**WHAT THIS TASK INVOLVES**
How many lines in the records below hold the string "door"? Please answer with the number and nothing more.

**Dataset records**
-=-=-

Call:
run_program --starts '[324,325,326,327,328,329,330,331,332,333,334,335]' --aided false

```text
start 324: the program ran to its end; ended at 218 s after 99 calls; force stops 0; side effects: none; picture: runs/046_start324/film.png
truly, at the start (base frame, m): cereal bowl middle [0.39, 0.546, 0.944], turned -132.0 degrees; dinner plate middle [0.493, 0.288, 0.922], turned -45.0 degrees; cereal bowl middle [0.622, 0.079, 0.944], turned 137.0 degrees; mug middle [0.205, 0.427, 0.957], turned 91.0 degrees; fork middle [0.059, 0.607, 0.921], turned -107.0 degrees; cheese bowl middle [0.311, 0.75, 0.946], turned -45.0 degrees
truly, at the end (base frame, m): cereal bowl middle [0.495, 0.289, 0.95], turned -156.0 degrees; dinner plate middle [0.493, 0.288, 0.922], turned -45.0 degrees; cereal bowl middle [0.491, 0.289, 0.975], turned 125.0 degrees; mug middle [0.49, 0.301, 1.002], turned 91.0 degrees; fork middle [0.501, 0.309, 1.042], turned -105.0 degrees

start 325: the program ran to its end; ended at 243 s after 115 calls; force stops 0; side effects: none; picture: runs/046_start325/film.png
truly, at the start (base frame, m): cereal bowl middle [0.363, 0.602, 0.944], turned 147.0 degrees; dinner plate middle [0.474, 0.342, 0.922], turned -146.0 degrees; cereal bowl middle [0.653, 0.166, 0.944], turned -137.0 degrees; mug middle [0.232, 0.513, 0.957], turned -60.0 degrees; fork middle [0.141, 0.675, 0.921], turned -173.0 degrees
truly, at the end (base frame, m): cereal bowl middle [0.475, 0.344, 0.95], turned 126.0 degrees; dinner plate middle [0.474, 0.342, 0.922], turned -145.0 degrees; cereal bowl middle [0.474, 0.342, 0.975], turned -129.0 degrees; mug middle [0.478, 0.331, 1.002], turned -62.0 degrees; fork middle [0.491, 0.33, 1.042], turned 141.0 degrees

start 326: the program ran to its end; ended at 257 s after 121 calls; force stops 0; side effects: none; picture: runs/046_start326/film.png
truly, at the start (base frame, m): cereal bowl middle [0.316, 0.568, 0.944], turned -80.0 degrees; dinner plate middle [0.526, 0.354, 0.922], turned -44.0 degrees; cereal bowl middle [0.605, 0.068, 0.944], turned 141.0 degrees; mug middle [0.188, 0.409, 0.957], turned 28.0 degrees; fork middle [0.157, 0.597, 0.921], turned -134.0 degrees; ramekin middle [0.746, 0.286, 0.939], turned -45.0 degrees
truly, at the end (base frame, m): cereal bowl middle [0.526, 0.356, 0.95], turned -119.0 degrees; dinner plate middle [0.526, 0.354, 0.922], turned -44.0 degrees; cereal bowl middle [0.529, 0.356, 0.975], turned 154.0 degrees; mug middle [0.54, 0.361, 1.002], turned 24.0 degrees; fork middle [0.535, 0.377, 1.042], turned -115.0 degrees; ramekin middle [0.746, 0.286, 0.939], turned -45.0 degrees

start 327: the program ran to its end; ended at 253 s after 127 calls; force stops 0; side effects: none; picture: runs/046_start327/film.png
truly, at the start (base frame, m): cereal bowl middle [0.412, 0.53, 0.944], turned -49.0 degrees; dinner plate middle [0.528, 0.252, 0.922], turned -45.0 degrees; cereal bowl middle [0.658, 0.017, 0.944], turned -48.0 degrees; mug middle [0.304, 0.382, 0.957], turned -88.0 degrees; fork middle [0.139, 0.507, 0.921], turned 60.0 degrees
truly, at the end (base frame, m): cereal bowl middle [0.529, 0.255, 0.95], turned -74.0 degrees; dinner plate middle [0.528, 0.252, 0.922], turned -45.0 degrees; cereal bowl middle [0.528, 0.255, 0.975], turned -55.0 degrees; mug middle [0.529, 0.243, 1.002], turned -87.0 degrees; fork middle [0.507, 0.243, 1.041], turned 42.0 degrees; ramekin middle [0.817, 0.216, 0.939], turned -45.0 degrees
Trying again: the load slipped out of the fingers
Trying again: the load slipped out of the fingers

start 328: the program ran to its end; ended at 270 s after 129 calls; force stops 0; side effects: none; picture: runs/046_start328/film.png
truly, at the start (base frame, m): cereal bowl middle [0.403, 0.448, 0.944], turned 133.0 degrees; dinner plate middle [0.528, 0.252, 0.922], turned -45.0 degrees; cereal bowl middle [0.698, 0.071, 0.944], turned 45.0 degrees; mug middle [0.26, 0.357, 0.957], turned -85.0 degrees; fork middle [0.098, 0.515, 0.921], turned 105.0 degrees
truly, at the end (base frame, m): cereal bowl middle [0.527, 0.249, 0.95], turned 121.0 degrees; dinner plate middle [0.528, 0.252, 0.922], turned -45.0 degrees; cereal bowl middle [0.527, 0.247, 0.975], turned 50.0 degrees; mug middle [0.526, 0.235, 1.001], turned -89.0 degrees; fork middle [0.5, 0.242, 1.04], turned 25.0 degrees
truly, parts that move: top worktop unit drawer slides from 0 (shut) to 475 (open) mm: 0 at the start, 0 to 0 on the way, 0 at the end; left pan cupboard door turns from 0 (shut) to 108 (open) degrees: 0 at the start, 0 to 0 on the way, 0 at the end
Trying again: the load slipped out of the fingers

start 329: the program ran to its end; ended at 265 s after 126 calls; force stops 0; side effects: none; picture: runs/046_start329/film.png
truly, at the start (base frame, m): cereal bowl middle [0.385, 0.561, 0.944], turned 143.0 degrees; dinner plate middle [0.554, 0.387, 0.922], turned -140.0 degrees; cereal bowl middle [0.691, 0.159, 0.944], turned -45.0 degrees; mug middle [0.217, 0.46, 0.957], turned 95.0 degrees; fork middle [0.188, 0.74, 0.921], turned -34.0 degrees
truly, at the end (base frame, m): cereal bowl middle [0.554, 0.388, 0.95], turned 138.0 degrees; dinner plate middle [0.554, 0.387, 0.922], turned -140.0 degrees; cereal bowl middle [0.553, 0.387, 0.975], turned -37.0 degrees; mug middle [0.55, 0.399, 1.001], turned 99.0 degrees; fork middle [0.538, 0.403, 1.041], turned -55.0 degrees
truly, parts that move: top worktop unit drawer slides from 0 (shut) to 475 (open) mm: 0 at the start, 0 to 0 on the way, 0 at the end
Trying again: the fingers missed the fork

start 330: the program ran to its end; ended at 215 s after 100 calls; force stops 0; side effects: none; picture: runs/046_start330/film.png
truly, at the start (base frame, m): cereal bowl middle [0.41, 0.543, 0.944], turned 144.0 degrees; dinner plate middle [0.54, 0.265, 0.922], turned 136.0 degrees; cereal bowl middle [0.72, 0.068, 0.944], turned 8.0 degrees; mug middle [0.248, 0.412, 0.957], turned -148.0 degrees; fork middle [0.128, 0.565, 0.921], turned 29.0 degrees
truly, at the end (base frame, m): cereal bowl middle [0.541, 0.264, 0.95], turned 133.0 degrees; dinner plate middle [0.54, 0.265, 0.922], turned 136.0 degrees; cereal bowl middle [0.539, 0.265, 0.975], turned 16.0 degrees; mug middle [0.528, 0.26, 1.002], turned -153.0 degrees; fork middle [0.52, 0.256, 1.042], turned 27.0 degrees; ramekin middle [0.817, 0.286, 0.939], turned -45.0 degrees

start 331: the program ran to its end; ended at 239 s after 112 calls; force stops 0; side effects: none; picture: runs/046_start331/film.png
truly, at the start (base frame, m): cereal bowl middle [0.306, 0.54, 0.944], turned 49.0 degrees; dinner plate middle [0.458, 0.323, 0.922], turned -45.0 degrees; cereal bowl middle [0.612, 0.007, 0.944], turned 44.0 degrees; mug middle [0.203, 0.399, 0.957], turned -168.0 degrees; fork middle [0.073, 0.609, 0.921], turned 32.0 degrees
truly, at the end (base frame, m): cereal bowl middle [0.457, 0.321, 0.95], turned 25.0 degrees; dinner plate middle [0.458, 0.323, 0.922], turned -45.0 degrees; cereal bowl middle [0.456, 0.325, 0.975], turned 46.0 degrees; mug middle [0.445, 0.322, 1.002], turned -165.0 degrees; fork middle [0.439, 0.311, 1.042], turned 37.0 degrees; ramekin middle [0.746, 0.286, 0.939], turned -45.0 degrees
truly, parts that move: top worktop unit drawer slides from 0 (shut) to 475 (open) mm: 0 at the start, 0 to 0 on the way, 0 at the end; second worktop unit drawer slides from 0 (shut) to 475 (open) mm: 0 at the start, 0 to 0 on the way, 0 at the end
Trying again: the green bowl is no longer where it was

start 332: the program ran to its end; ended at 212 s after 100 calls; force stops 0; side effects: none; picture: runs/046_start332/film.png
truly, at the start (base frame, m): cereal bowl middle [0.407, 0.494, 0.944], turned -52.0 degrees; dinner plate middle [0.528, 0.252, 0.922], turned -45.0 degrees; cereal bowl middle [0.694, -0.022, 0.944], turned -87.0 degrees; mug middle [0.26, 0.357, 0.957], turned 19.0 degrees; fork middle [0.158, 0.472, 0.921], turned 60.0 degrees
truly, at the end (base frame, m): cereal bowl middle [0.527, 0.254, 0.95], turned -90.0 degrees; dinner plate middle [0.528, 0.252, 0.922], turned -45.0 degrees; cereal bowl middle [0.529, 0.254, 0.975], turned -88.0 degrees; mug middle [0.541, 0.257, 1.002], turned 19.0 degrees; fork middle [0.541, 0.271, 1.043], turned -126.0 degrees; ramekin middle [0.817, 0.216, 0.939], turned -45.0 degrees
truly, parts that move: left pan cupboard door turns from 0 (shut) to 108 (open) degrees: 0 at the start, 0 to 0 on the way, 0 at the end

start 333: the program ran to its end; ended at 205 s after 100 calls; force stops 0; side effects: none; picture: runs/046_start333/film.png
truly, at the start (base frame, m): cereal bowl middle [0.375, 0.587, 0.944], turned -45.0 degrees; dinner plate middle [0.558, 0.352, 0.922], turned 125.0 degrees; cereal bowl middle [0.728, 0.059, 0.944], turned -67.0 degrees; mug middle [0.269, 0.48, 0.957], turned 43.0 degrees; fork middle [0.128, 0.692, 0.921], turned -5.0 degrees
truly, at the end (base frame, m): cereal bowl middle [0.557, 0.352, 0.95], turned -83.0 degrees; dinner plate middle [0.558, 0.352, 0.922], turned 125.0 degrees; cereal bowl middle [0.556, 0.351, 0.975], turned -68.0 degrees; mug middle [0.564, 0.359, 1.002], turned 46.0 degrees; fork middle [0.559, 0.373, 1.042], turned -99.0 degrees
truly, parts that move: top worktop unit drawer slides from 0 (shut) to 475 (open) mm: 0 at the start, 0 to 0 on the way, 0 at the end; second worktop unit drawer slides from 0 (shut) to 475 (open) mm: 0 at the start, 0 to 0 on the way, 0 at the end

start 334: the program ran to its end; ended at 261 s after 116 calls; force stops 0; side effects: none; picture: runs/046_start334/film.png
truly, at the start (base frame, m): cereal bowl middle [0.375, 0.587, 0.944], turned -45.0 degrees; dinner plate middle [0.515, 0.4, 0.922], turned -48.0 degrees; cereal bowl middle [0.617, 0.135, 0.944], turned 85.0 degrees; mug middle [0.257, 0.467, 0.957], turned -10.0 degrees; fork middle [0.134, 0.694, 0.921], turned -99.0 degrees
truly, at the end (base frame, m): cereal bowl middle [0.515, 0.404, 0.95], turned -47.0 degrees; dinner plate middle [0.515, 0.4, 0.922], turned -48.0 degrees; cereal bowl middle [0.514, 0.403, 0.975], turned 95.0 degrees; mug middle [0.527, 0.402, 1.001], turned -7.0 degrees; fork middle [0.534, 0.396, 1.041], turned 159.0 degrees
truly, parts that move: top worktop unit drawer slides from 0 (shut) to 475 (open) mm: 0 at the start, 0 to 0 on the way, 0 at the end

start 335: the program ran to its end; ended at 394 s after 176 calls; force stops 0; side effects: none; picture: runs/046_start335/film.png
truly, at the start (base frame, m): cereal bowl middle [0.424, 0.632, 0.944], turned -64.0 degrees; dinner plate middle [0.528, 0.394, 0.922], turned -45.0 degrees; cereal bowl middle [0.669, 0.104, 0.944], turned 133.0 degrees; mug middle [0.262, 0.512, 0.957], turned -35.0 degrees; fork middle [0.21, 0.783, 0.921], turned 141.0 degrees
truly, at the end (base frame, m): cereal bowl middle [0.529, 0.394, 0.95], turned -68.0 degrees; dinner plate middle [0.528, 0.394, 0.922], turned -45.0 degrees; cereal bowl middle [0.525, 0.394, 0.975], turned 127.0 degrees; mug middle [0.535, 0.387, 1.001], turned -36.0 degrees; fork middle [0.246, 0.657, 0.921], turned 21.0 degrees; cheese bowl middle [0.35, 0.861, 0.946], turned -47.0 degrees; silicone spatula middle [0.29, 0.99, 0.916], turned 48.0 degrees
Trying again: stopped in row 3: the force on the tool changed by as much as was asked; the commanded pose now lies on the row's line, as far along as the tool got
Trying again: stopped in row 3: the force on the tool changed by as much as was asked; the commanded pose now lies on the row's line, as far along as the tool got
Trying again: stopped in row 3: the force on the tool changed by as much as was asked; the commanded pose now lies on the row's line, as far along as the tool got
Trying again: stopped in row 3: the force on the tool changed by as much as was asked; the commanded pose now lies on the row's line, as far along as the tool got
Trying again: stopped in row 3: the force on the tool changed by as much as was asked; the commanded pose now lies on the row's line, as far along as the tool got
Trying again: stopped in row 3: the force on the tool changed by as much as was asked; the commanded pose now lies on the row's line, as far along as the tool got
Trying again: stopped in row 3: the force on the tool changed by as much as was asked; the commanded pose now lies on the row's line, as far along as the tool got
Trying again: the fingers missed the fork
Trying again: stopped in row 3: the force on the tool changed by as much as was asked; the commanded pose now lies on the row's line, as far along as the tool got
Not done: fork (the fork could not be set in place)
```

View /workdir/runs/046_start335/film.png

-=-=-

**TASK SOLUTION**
2